Study: AI can quickly grade the severity of rare cancer

We know that AI is poised to change many industries, healthcare being one of them. And it is already powering different solutions that help doctors, nurses, patients, and the administrative staff be more productive.

Now, we have a new study yet again proving just how useful AI can be in the healthcare setting. Specifically, researchers from the Royal Marsden Hospital and Institute of Cancer Research have found that AI is nearly twice as good at grading the aggressiveness of a rare form of cancer from scans as the current method.

By recognizing details invisible to the naked eye, AI was 82% accurate, compared with 44% for lab analysis. According to researchers, this could lead to the improvement in treatment to the benefit of thousands every year.

What's more, they are also excited by AI's potential for quicker diagnosis and spotting other cancers early.

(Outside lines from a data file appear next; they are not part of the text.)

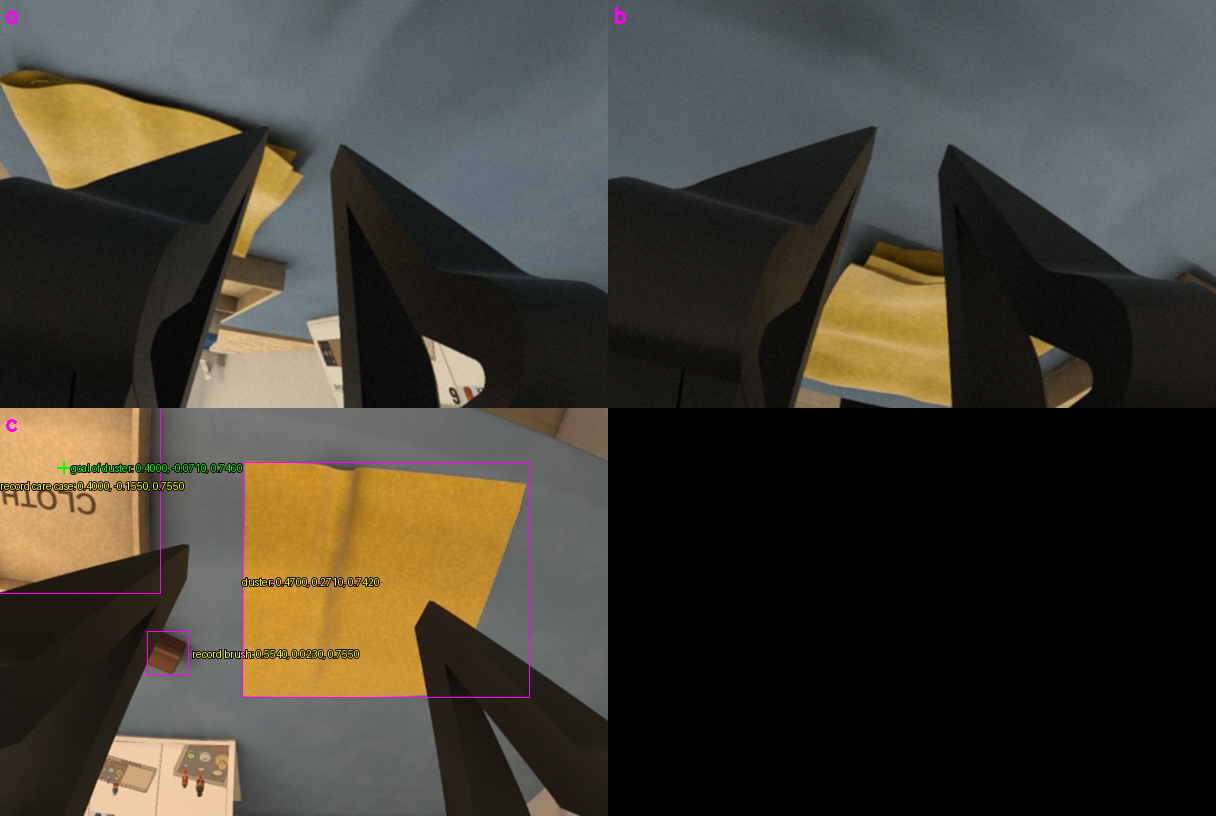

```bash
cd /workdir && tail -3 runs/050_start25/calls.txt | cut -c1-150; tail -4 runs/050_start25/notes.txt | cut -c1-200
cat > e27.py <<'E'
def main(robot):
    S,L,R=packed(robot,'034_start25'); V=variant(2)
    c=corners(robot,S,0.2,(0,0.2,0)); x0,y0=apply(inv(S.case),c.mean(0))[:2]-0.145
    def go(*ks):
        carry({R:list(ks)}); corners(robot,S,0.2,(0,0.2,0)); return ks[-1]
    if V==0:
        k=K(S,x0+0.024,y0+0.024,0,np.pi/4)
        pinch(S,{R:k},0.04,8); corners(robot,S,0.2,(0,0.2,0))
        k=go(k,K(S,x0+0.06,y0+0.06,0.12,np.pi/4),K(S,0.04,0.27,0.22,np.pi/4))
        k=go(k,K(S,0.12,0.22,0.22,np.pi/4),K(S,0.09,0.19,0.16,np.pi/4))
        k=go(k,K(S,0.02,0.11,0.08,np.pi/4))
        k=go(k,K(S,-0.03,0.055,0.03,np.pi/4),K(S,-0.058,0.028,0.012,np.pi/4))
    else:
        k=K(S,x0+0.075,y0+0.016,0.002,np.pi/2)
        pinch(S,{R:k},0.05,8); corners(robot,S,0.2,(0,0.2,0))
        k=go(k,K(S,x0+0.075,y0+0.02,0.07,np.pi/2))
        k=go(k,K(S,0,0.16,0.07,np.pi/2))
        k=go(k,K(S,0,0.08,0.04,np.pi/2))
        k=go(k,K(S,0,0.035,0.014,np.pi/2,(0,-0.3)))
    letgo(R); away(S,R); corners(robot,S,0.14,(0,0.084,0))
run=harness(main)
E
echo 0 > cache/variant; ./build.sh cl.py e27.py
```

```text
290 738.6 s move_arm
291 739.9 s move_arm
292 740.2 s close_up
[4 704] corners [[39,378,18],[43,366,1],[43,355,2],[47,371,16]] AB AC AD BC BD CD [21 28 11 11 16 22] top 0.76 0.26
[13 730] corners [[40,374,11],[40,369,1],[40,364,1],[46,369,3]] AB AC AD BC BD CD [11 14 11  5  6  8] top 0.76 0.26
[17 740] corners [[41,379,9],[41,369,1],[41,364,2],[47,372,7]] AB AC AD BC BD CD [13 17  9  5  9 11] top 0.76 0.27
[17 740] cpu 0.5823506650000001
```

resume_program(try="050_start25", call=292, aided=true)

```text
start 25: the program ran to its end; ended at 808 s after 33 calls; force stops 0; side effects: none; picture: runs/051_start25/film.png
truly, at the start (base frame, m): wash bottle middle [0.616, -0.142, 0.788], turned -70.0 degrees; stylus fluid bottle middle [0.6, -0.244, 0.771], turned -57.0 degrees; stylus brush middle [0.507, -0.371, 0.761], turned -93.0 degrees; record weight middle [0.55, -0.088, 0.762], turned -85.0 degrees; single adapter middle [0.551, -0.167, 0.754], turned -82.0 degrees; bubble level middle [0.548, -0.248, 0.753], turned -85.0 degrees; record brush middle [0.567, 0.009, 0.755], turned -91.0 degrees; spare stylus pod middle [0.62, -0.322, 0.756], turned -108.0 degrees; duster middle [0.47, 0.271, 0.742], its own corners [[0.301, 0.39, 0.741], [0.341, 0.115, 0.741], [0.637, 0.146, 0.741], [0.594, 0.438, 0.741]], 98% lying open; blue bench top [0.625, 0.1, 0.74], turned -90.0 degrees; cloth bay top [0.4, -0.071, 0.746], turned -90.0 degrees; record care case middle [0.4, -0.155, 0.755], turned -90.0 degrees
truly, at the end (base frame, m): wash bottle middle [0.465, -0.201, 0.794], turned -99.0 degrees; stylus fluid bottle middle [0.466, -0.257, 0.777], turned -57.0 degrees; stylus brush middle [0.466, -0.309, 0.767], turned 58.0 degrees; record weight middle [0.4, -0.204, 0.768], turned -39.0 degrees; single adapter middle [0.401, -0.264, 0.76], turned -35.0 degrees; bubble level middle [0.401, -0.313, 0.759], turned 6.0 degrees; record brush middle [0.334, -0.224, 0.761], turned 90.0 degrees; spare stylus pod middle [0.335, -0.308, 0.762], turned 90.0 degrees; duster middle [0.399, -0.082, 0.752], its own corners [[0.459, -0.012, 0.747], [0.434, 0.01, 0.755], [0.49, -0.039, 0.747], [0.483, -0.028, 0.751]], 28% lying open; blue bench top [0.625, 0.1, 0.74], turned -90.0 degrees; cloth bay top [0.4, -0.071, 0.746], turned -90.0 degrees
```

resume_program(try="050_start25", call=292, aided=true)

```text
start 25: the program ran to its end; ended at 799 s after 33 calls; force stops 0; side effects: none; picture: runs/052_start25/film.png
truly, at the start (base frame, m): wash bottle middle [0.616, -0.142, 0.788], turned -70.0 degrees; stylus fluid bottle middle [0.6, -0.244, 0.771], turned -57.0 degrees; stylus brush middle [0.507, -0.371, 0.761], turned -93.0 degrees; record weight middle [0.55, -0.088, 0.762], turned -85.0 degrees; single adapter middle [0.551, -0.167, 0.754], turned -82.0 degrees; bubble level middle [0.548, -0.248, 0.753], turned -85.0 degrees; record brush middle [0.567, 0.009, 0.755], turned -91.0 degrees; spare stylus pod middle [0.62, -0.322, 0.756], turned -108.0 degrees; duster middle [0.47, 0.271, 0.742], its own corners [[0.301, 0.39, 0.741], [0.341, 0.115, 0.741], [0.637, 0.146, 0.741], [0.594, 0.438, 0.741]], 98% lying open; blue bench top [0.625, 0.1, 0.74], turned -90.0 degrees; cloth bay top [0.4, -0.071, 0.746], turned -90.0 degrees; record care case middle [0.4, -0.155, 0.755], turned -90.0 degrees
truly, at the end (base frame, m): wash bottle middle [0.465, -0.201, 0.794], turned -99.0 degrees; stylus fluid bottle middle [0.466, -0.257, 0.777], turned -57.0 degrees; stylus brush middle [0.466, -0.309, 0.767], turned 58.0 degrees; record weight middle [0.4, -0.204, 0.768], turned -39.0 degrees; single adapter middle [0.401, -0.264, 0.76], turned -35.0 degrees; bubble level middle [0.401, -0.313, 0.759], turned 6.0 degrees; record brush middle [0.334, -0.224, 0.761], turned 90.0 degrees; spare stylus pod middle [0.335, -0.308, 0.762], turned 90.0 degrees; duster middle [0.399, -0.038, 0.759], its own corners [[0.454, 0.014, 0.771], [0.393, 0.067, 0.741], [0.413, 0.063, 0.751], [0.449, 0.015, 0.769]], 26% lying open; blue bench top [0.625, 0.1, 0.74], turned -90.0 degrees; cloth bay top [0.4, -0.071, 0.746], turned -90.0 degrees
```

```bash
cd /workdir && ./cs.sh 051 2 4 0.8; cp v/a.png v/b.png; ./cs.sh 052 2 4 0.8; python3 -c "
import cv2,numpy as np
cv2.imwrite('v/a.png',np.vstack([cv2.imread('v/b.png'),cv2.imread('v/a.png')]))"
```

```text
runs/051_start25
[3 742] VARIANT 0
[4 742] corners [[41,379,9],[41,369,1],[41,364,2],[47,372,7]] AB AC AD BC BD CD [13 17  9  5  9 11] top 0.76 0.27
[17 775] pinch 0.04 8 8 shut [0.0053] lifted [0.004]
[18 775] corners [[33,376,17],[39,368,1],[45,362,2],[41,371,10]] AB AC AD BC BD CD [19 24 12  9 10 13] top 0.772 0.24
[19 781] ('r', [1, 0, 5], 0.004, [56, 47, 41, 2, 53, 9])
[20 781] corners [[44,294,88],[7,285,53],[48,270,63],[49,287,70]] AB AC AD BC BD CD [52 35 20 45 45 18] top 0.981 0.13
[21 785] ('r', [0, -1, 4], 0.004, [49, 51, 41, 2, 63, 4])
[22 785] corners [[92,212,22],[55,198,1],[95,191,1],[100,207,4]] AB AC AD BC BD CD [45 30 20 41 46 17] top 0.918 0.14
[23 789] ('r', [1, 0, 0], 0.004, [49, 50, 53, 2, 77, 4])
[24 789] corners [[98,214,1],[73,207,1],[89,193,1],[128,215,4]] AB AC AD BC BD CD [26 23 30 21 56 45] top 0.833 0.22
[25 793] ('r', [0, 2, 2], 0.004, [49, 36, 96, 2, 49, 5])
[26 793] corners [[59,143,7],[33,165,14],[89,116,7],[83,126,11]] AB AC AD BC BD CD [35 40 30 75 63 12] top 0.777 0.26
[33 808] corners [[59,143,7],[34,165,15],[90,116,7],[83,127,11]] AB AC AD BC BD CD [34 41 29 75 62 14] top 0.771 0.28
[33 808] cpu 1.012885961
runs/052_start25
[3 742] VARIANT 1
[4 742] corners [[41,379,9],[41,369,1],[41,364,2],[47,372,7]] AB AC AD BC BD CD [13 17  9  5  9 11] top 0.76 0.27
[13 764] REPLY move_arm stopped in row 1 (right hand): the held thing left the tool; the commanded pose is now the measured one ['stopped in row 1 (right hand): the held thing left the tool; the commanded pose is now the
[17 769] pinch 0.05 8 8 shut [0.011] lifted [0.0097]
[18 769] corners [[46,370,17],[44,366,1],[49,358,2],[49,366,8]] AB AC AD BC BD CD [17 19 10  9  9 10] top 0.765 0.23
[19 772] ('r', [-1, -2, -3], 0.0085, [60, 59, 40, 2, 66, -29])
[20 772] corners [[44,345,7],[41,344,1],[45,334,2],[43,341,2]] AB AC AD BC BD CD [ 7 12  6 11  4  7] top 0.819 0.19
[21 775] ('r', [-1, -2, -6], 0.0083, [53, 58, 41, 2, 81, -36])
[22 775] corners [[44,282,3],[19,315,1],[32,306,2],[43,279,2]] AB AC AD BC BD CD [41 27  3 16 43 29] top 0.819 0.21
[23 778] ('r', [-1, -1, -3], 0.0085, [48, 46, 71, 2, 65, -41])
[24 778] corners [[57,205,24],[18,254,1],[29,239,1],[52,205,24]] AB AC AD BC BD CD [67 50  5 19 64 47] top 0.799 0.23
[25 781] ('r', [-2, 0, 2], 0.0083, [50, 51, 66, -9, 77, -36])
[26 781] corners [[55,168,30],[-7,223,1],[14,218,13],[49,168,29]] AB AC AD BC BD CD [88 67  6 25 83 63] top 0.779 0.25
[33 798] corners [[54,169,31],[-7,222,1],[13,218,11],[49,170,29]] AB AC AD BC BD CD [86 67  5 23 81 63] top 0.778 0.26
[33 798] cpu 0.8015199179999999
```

"We're incredibly excited by the potential of this state-of-the-art technology," said Professor Christina Messiou, consultant radiologist at The Royal Marsden NHS Foundation Trust and professor in imaging for personalized oncology at The Institute of Cancer Research, London.

"It could lead to patients having better outcomes, through faster diagnosis and more effectively personalized treatment."

Writing in Lancet Oncology, the researchers used a technique called radiomics to identify signs, invisible to the naked eye, of retroperitoneal sarcoma — which develops in the connective tissue of the back of the abdomen — in scans of 170 patients.

This provided AI with enough data to grade the aggressiveness of 89 other European and US hospital patients' tumors from scans much more accurately than biopsies — in which a small part of the cancerous tissue is analyzed under a microscope.

Prof Messiou hopes the technology can eventually be used around the world, with high-risk patients given specific treatment while those at low risk are spared unnecessary treatments and follow-up scans.

Dr Paul Huang, from the Institute of Cancer Research, London, said: "This kind of technology has the potential to transform the lives of people with sarcoma — enabling personalized treatment plans tailored to the specific biology of their cancer.

"It's great to see such promising findings."